Ragged ridges of the Berkshire Hills of western Massachusetts remain to be crossed. But after traversing 100 miles of front, going visual is a great relief.
Note to new instrument pilots: Even in the weather-prone Northeast, flights like this are the exception, not the rule—welcome news, perhaps, to newcomers who have confided disappointment at IFR encounters consisting of a brief climb or descent through clouds on trips flown mainly in visual conditions.
No one in that aircraft would have minded a meteorologically mundane mission. The left-seater, depleted from hand-flying in moderate turbulence and rain, was grateful to be spared an unfamiliar instrument approach in shifty winds.
But about those ridges: Straddling V2, they can redirect airflow strongly enough to be charted (on the sectional) as a soaring milieu.
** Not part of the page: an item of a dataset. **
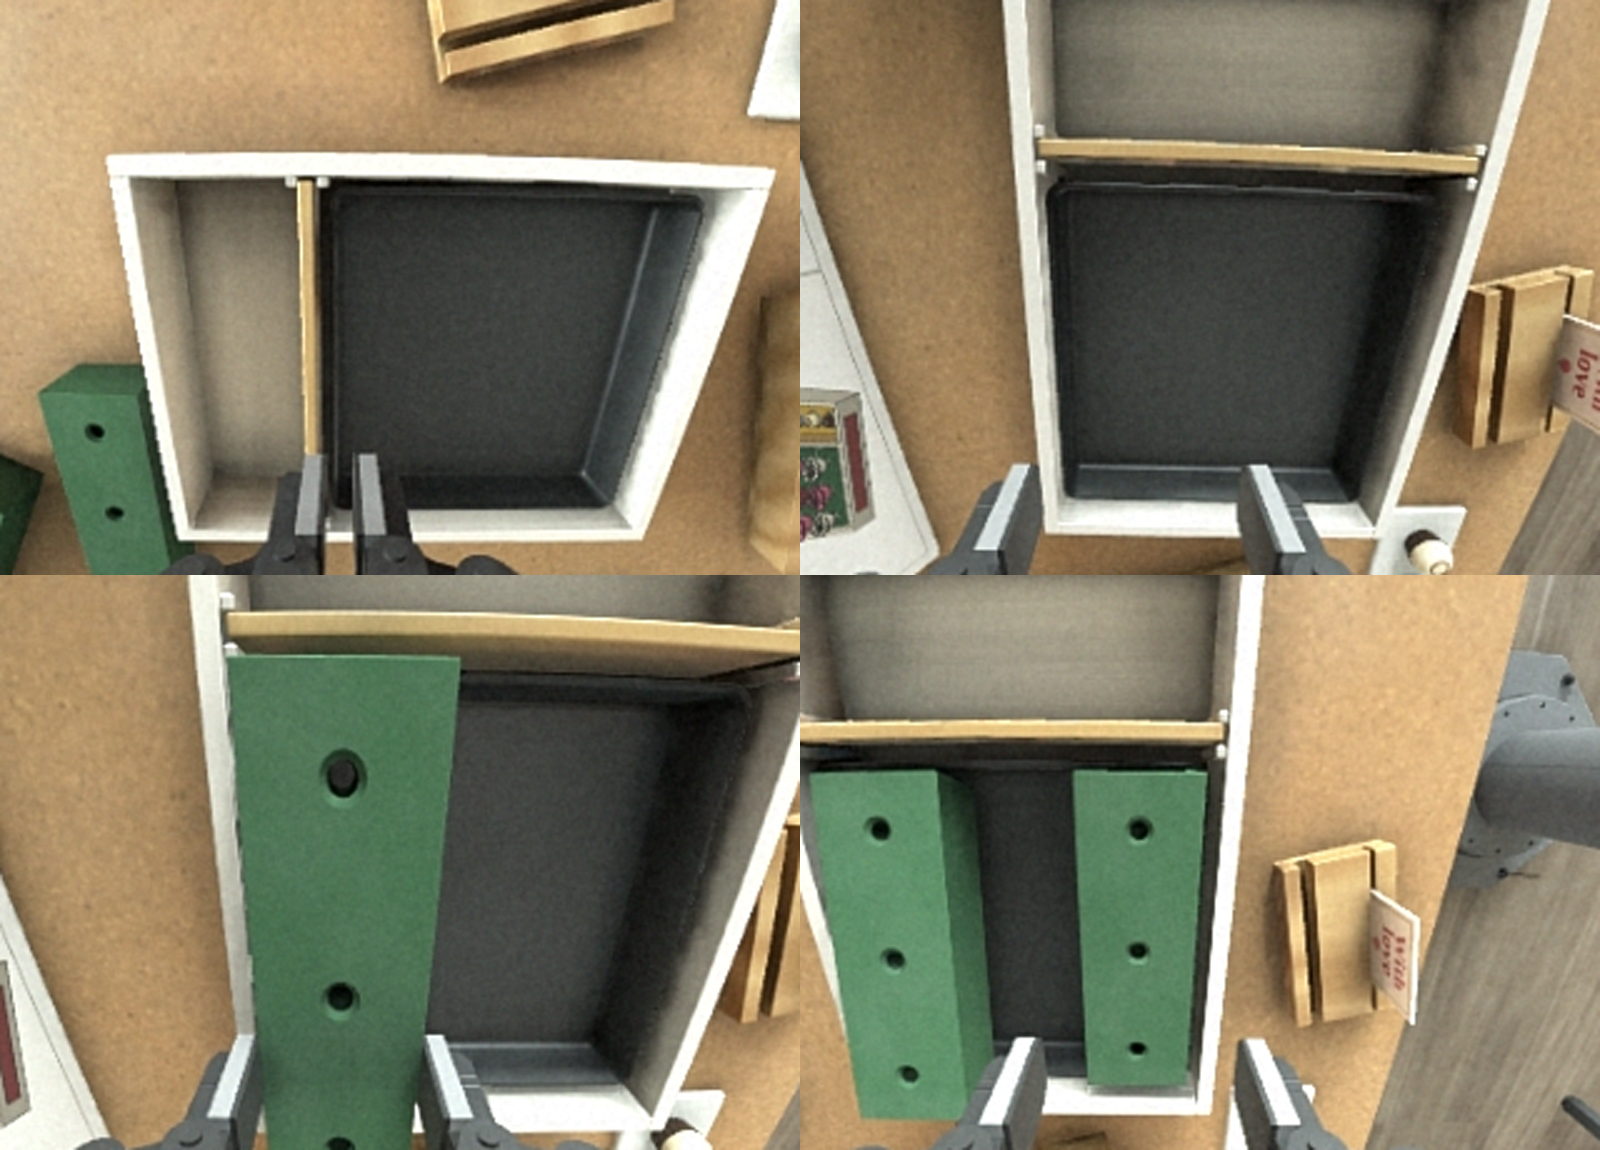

Now a weary instrument pilot must pick a way through, high enough to clear, and low enough to maintain VFR—while approaching the ridges from the downwind side, where any rotor-effect turbulence will make its presence felt.
Was IFR-for-VFR a good trade?
Before this phase of the flight, terrain was of no concern—a state of situational awareness underscored by the topographic blankness of IFR charts and approach plates (that show waterways and obstacles but not—except in mountainous areas—major landforms).
Although instrument pilots learn the obstacle clearances afforded by minimum enroute altitudes and protected areas, and memorize approach minimums and missed-approach routings, the underlying terrain features that are responsible for the numbers get no special emphasis.
If the day arrives for a new IFR pilot to take on the challenge of that apocryphal IFR flight imagined during training, be assured that after prolonged flight by instrument references, any chance to return to visual flying will be a strong temptation. But will it be the safe call?
The answer can only be found in two sources of information: the weather ahead, and the terrain below. So bring that VFR chart along, and have it within reach.
Dan Namowitz is an aviation writer and flight instructor. He has been a pilot since 1985 and an instructor since 1990.